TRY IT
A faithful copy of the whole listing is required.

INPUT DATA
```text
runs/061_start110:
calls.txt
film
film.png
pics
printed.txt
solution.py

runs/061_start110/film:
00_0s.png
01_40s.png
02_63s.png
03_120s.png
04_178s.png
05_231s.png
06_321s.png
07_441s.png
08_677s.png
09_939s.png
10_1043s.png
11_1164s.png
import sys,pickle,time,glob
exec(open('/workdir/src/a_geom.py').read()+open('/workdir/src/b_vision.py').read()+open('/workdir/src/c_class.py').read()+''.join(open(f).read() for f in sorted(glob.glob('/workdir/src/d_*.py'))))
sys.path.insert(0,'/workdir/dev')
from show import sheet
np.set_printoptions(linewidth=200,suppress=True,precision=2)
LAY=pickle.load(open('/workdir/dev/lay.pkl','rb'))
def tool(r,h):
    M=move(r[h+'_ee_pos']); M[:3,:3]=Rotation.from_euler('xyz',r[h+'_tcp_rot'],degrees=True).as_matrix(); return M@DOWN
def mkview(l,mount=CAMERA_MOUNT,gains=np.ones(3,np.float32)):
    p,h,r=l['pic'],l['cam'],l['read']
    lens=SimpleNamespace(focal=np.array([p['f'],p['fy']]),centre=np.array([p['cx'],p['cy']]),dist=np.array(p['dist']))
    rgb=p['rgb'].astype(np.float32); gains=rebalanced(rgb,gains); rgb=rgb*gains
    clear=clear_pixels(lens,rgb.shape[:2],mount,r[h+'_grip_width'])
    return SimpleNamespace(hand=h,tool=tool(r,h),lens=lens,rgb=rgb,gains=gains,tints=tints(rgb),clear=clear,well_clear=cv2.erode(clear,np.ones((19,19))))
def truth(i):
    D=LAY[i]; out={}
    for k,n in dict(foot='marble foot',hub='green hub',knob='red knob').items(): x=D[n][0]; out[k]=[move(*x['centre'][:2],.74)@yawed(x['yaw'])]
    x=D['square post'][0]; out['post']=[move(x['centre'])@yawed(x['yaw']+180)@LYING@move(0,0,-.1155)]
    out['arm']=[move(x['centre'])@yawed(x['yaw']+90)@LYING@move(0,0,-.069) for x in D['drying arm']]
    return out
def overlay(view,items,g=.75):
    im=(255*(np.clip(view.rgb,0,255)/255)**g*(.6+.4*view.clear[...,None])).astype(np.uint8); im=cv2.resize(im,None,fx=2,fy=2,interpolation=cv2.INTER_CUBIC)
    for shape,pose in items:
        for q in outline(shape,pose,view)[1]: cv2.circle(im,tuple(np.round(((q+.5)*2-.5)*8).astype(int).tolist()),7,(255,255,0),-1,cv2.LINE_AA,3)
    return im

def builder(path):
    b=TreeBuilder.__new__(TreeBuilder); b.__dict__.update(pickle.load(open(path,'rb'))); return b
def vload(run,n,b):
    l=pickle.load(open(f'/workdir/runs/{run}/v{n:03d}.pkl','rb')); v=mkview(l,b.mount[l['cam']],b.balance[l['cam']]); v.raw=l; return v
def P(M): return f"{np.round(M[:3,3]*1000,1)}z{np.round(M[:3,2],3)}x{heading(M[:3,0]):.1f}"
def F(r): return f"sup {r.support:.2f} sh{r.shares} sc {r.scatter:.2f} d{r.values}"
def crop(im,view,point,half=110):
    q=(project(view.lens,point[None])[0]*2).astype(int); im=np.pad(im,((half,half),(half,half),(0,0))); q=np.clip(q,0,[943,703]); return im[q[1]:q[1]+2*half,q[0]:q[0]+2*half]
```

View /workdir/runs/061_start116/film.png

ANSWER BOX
```text
runs/061_start110:
calls.txt
film
film.png
pics
printed.txt
solution.py

runs/061_start110/film:
00_0s.png
01_40s.png
02_63s.png
03_120s.png
04_178s.png
05_231s.png
06_321s.png
07_441s.png
08_677s.png
09_939s.png
10_1043s.png
11_1164s.png
import sys,pickle,time,glob
exec(open('/workdir/src/a_geom.py').read()+open('/workdir/src/b_vision.py').read()+open('/workdir/src/c_class.py').read()+''.join(open(f).read() for f in sorted(glob.glob('/workdir/src/d_*.py'))))
sys.path.insert(0,'/workdir/dev')
from show import sheet
np.set_printoptions(linewidth=200,suppress=True,precision=2)
LAY=pickle.load(open('/workdir/dev/lay.pkl','rb'))
def tool(r,h):
    M=move(r[h+'_ee_pos']); M[:3,:3]=Rotation.from_euler('xyz',r[h+'_tcp_rot'],degrees=True).as_matrix(); return M@DOWN
def mkview(l,mount=CAMERA_MOUNT,gains=np.ones(3,np.float32)):
    p,h,r=l['pic'],l['cam'],l['read']
    lens=SimpleNamespace(focal=np.array([p['f'],p['fy']]),centre=np.array([p['cx'],p['cy']]),dist=np.array(p['dist']))
    rgb=p['rgb'].astype(np.float32); gains=rebalanced(rgb,gains); rgb=rgb*gains
    clear=clear_pixels(lens,rgb.shape[:2],mount,r[h+'_grip_width'])
    return SimpleNamespace(hand=h,tool=tool(r,h),lens=lens,rgb=rgb,gains=gains,tints=tints(rgb),clear=clear,well_clear=cv2.erode(clear,np.ones((19,19))))
def truth(i):
    D=LAY[i]; out={}
    for k,n in dict(foot='marble foot',hub='green hub',knob='red knob').items(): x=D[n][0]; out[k]=[move(*x['centre'][:2],.74)@yawed(x['yaw'])]
    x=D['square post'][0]; out['post']=[move(x['centre'])@yawed(x['yaw']+180)@LYING@move(0,0,-.1155)]
    out['arm']=[move(x['centre'])@yawed(x['yaw']+90)@LYING@move(0,0,-.069) for x in D['drying arm']]
    return out
def overlay(view,items,g=.75):
    im=(255*(np.clip(view.rgb,0,255)/255)**g*(.6+.4*view.clear[...,None])).astype(np.uint8); im=cv2.resize(im,None,fx=2,fy=2,interpolation=cv2.INTER_CUBIC)
    for shape,pose in items:
        for q in outline(shape,pose,view)[1]: cv2.circle(im,tuple(np.round(((q+.5)*2-.5)*8).astype(int).tolist()),7,(255,255,0),-1,cv2.LINE_AA,3)
    return im

def builder(path):
    b=TreeBuilder.__new__(TreeBuilder); b.__dict__.update(pickle.load(open(path,'rb'))); return b
def vload(run,n,b):
    l=pickle.load(open(f'/workdir/runs/{run}/v{n:03d}.pkl','rb')); v=mkview(l,b.mount[l['cam']],b.balance[l['cam']]); v.raw=l; return v
def P(M): return f"{np.round(M[:3,3]*1000,1)}z{np.round(M[:3,2],3)}x{heading(M[:3,0]):.1f}"
def F(r): return f"sup {r.support:.2f} sh{r.shares} sc {r.scatter:.2f} d{r.values}"
def crop(im,view,point,half=110):
    q=(project(view.lens,point[None])[0]*2).astype(int); im=np.pad(im,((half,half),(half,half),(0,0))); q=np.clip(q,0,[943,703]); return im[q[1]:q[1]+2*half,q[0]:q[0]+2*half]
```

View /workdir/runs/061_start116/film.png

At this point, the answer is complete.